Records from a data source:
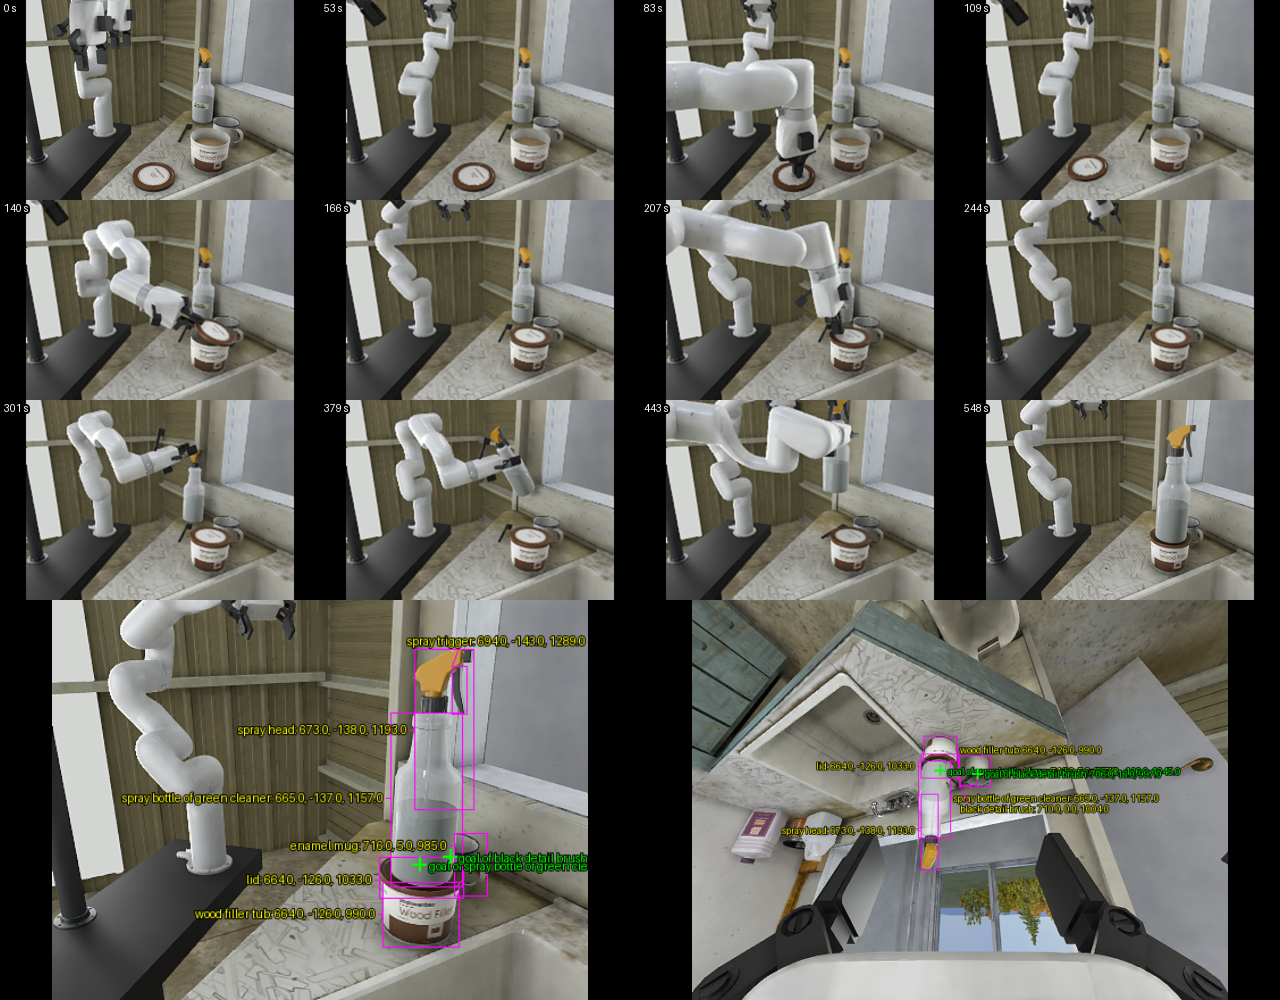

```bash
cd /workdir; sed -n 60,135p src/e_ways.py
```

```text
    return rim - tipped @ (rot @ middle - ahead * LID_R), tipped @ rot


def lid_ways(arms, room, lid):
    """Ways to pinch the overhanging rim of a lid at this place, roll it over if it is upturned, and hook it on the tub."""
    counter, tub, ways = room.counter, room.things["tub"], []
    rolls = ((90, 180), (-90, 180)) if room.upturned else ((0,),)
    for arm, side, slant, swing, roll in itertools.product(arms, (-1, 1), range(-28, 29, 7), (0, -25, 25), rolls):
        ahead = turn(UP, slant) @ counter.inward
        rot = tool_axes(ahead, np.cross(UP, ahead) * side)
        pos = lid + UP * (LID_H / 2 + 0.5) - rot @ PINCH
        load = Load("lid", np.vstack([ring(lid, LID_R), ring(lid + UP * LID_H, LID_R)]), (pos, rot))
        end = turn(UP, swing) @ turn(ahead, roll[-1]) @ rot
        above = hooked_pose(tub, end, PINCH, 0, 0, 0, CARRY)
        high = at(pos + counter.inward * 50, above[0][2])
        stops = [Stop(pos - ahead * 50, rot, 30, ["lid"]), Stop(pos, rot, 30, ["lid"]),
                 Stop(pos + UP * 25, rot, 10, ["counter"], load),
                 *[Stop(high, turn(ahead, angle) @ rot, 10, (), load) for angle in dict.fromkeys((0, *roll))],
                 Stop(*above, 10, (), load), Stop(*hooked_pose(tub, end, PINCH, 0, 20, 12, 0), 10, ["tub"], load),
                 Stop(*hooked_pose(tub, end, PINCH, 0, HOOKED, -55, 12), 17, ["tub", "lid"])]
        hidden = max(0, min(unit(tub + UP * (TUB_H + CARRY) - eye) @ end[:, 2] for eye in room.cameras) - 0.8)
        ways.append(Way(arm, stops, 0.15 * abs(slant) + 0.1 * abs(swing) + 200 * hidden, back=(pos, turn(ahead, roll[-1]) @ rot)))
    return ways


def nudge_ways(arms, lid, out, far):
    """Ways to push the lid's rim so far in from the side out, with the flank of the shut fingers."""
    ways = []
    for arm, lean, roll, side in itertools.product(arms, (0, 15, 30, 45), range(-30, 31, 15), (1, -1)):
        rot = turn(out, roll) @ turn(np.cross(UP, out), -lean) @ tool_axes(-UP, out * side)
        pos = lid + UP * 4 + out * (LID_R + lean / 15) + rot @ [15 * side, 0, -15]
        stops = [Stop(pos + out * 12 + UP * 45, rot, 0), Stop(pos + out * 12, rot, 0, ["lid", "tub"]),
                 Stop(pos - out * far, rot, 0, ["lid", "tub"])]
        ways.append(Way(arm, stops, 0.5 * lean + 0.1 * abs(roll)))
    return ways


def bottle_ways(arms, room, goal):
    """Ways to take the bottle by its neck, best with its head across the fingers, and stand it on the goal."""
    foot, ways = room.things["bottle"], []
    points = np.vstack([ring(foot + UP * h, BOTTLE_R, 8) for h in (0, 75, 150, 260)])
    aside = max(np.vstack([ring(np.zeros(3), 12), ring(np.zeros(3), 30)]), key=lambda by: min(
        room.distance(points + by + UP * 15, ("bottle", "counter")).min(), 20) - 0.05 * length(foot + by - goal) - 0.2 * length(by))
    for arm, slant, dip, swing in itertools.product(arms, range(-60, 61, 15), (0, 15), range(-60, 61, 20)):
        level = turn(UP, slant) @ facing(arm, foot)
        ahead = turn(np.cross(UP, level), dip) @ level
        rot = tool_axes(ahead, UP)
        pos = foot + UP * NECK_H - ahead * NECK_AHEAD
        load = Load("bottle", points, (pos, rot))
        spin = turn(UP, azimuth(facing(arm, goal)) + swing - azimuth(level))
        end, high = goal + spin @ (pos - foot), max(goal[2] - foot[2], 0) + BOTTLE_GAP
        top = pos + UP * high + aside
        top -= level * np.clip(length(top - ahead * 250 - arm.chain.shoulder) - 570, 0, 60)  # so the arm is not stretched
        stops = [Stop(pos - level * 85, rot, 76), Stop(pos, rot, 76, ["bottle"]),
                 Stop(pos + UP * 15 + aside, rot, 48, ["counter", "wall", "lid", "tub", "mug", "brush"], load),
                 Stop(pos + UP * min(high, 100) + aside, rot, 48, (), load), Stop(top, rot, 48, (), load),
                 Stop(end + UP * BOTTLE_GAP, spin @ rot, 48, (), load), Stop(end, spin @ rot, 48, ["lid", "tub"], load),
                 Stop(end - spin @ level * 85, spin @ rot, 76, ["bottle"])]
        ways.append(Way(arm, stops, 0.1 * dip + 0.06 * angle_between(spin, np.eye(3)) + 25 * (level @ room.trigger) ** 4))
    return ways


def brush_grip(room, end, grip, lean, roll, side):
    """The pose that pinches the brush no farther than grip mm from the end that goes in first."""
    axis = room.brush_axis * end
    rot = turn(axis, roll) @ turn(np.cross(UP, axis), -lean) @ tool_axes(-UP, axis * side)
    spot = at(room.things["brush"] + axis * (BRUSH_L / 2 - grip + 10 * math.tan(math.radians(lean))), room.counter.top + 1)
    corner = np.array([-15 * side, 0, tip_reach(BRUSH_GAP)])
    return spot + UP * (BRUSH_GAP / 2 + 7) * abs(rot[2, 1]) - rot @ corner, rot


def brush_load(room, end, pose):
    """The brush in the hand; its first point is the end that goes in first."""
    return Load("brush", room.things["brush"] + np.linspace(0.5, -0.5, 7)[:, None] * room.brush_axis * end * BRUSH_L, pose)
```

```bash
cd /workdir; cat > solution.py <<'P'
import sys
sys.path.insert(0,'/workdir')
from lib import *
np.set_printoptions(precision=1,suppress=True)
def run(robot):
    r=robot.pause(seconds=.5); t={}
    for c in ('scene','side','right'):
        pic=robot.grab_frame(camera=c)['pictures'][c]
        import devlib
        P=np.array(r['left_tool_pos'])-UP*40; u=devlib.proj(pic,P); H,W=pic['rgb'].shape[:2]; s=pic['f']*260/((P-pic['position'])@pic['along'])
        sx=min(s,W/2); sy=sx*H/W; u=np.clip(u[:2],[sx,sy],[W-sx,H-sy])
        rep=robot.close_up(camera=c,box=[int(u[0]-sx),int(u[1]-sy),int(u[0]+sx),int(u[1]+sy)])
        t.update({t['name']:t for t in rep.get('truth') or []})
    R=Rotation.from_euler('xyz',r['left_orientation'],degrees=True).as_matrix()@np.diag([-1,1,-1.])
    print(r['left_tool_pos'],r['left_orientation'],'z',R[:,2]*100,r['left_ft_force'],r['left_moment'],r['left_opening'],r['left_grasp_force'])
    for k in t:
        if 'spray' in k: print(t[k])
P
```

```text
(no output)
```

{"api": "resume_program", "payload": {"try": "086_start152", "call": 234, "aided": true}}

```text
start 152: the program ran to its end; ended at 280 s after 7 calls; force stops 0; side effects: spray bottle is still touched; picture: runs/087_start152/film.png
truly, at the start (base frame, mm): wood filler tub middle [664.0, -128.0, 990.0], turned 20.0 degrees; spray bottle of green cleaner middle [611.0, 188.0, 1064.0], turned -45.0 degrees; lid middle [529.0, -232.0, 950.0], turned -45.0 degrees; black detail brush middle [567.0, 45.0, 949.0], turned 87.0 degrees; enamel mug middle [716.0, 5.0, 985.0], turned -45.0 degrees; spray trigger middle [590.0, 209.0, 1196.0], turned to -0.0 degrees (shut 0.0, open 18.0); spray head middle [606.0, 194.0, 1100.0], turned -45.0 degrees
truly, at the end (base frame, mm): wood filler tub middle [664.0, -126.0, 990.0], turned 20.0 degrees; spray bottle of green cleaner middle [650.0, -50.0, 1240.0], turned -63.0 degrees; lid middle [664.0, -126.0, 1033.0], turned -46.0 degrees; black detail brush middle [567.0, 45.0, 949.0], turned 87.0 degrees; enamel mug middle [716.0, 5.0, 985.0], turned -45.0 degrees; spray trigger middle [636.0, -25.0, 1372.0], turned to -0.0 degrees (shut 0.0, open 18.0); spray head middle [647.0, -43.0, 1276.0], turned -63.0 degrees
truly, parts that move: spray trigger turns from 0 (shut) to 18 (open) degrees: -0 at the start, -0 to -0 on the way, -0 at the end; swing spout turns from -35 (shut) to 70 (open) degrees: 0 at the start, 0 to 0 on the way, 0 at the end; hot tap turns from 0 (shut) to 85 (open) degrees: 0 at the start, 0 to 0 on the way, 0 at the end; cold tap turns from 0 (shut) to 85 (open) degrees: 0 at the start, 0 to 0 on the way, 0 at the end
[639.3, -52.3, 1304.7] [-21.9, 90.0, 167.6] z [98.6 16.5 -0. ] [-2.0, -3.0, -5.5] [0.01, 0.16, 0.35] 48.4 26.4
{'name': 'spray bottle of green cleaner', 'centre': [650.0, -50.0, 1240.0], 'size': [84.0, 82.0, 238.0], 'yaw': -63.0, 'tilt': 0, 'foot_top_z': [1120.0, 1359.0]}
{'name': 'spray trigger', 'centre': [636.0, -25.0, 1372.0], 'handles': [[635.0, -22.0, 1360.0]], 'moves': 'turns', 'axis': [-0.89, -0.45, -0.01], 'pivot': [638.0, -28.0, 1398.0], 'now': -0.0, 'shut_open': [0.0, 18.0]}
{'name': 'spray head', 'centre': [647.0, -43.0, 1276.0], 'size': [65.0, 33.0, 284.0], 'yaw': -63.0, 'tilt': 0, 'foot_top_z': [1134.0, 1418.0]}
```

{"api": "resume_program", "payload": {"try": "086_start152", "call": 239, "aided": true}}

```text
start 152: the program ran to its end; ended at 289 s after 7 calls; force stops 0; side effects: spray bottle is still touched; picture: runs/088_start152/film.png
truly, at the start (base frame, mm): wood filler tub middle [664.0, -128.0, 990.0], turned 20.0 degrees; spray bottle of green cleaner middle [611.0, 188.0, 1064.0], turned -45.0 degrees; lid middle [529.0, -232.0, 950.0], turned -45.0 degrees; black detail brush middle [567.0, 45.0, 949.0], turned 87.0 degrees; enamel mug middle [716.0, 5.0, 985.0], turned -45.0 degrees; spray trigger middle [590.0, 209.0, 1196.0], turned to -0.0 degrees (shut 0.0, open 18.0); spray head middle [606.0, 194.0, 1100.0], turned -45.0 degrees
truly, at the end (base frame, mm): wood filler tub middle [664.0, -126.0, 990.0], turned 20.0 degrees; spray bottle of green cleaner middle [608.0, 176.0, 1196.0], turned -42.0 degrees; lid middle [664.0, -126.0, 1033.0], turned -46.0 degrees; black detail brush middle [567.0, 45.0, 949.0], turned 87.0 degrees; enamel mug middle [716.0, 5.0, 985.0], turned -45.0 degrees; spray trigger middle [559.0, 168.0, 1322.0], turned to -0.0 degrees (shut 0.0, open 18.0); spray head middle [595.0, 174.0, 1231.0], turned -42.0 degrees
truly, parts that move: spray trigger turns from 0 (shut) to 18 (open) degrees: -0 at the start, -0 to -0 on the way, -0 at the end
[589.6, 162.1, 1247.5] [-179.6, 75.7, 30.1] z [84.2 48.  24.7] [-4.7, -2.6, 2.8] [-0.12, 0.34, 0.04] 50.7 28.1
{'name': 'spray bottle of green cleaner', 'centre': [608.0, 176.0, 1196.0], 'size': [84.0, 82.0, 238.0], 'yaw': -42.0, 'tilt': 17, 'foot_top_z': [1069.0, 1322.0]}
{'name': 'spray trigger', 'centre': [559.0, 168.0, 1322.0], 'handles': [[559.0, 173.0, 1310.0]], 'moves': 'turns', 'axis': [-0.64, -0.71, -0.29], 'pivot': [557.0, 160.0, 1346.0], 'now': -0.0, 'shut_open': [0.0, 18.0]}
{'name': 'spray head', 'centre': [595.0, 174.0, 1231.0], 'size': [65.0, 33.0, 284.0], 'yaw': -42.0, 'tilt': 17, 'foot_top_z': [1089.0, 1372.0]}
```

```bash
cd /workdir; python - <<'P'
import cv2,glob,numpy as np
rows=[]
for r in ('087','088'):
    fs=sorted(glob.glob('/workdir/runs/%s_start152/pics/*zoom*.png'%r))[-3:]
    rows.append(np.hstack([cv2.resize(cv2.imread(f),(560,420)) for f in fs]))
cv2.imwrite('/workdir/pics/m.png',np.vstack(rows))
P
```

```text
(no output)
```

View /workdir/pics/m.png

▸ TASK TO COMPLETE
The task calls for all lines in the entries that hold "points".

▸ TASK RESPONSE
    points = np.vstack([ring(foot + UP * h, BOTTLE_R, 8) for h in (0, 75, 150, 260)])
        room.distance(points + by + UP * 15, ("bottle", "counter")).min(), 20) - 0.05 * length(foot + by - goal) - 0.2 * length(by))
        load = Load("bottle", points, (pos, rot))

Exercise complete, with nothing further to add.